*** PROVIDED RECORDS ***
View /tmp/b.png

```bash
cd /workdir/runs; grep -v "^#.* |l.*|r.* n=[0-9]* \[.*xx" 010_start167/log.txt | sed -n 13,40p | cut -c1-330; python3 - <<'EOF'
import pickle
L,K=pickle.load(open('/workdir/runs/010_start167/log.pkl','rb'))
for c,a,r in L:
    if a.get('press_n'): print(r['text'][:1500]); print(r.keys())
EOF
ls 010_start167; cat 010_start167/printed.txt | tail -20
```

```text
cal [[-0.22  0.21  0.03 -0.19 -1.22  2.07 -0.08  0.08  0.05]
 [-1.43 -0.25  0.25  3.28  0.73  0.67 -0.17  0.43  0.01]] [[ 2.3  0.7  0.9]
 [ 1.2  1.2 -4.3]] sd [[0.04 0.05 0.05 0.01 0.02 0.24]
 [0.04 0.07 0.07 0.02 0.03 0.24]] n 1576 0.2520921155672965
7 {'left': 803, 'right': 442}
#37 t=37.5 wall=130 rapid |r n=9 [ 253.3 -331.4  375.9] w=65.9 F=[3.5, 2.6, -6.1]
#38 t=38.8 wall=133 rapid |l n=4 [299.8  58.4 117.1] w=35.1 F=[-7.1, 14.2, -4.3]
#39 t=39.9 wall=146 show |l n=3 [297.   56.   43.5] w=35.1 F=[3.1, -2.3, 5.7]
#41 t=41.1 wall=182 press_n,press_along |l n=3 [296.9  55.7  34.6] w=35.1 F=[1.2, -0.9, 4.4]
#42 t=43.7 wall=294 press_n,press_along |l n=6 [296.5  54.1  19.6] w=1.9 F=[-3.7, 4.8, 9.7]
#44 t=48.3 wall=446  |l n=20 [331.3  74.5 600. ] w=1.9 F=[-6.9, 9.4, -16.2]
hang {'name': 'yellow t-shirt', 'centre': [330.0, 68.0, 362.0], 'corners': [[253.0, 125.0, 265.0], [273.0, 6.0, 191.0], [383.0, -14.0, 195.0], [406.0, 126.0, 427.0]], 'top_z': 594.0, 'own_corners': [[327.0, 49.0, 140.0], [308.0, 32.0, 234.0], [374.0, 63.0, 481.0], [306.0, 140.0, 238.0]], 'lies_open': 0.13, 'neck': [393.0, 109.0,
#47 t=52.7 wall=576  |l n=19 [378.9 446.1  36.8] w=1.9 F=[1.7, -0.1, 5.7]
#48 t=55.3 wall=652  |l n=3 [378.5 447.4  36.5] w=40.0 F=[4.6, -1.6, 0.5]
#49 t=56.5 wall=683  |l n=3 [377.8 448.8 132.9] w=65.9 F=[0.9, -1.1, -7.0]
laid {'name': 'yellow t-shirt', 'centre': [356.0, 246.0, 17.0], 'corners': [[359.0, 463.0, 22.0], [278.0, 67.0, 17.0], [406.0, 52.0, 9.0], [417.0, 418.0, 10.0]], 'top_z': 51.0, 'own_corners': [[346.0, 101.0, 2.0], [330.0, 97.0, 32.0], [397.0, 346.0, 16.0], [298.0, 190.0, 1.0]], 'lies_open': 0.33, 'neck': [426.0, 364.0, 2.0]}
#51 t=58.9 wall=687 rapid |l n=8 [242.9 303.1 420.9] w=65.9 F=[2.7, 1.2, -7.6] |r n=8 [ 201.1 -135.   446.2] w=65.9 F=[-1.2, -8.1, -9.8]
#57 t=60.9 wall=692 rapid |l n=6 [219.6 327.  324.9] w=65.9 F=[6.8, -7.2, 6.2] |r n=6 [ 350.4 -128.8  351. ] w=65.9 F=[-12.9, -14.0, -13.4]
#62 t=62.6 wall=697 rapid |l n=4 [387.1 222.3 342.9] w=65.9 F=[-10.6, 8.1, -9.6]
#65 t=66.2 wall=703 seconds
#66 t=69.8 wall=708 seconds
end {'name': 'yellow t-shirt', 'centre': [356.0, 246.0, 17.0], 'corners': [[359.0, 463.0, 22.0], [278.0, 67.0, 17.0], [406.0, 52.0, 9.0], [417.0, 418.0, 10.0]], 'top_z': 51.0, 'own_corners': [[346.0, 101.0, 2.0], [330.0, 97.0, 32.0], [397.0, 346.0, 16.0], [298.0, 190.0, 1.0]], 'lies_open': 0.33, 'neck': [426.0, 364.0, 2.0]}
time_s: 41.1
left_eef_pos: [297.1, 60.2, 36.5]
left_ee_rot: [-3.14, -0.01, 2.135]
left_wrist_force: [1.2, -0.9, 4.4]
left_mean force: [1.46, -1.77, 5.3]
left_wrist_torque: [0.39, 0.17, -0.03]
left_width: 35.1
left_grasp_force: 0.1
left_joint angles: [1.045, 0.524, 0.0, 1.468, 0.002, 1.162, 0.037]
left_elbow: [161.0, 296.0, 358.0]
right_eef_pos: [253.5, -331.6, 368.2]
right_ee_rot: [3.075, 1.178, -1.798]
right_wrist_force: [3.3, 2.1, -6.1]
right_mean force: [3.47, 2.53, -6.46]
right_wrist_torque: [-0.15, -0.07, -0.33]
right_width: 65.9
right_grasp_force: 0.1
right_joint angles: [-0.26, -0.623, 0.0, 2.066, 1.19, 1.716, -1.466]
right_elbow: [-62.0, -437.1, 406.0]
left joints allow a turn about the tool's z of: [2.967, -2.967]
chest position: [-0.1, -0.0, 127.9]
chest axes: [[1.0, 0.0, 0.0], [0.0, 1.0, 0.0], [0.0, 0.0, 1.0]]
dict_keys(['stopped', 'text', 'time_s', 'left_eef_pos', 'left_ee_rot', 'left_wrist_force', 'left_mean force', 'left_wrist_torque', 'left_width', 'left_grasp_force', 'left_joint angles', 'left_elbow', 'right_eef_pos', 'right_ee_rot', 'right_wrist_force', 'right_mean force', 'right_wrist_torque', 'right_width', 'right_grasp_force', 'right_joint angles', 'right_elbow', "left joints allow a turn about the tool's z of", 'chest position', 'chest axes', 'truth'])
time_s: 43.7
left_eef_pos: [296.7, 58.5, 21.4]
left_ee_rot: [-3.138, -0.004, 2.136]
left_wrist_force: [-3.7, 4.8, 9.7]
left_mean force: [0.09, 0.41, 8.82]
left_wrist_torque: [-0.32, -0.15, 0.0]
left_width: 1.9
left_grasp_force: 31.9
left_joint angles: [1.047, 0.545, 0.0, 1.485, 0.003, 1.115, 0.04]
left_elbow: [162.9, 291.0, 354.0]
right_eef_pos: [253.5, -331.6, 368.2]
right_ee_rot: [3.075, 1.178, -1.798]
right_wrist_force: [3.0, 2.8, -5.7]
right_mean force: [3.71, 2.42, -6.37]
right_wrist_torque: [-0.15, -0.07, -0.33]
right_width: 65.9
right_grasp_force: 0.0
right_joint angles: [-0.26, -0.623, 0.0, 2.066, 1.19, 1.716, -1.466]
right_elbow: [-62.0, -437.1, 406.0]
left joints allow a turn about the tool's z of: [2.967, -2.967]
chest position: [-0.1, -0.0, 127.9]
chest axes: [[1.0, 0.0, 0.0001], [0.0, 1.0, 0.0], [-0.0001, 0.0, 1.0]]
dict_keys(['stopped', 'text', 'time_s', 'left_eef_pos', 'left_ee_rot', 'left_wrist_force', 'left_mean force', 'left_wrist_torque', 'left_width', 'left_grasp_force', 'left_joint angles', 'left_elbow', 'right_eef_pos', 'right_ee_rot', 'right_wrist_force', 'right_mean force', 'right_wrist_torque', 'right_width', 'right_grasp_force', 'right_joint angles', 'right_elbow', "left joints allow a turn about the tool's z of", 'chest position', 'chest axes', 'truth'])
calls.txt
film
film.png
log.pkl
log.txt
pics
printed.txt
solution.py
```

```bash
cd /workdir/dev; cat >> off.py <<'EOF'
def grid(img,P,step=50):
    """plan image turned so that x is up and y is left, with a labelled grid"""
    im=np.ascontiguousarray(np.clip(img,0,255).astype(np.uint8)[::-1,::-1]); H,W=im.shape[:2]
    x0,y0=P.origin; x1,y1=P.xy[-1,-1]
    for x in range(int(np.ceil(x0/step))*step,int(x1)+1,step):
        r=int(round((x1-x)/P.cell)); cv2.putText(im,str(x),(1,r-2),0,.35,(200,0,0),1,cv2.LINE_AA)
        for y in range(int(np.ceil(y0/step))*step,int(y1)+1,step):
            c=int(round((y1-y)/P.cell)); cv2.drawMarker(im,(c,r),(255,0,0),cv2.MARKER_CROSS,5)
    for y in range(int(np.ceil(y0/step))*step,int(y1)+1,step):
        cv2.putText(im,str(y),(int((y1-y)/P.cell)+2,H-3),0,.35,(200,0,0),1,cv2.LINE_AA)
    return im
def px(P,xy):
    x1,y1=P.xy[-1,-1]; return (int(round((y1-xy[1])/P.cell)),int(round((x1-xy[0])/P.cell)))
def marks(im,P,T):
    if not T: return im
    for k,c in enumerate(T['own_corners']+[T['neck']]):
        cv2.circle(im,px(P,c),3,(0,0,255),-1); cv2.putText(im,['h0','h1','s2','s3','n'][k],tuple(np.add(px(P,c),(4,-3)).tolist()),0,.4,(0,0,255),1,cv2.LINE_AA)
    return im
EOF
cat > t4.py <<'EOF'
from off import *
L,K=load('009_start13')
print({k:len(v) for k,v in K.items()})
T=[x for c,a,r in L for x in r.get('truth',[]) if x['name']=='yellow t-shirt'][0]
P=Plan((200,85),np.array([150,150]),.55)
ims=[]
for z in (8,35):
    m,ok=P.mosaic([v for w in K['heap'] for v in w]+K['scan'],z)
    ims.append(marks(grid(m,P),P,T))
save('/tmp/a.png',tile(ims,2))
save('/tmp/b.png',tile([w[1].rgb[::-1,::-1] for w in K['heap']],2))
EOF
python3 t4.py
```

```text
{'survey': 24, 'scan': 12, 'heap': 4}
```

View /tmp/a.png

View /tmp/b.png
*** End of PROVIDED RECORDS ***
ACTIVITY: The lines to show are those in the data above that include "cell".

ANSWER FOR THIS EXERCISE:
        r=int(round((x1-x)/P.cell)); cv2.putText(im,str(x),(1,r-2),0,.35,(200,0,0),1,cv2.LINE_AA)
            c=int(round((y1-y)/P.cell)); cv2.drawMarker(im,(c,r),(255,0,0),cv2.MARKER_CROSS,5)
        cv2.putText(im,str(y),(int((y1-y)/P.cell)+2,H-3),0,.35,(200,0,0),1,cv2.LINE_AA)
    x1,y1=P.xy[-1,-1]; return (int(round((y1-xy[1])/P.cell)),int(round((x1-xy[0])/P.cell)))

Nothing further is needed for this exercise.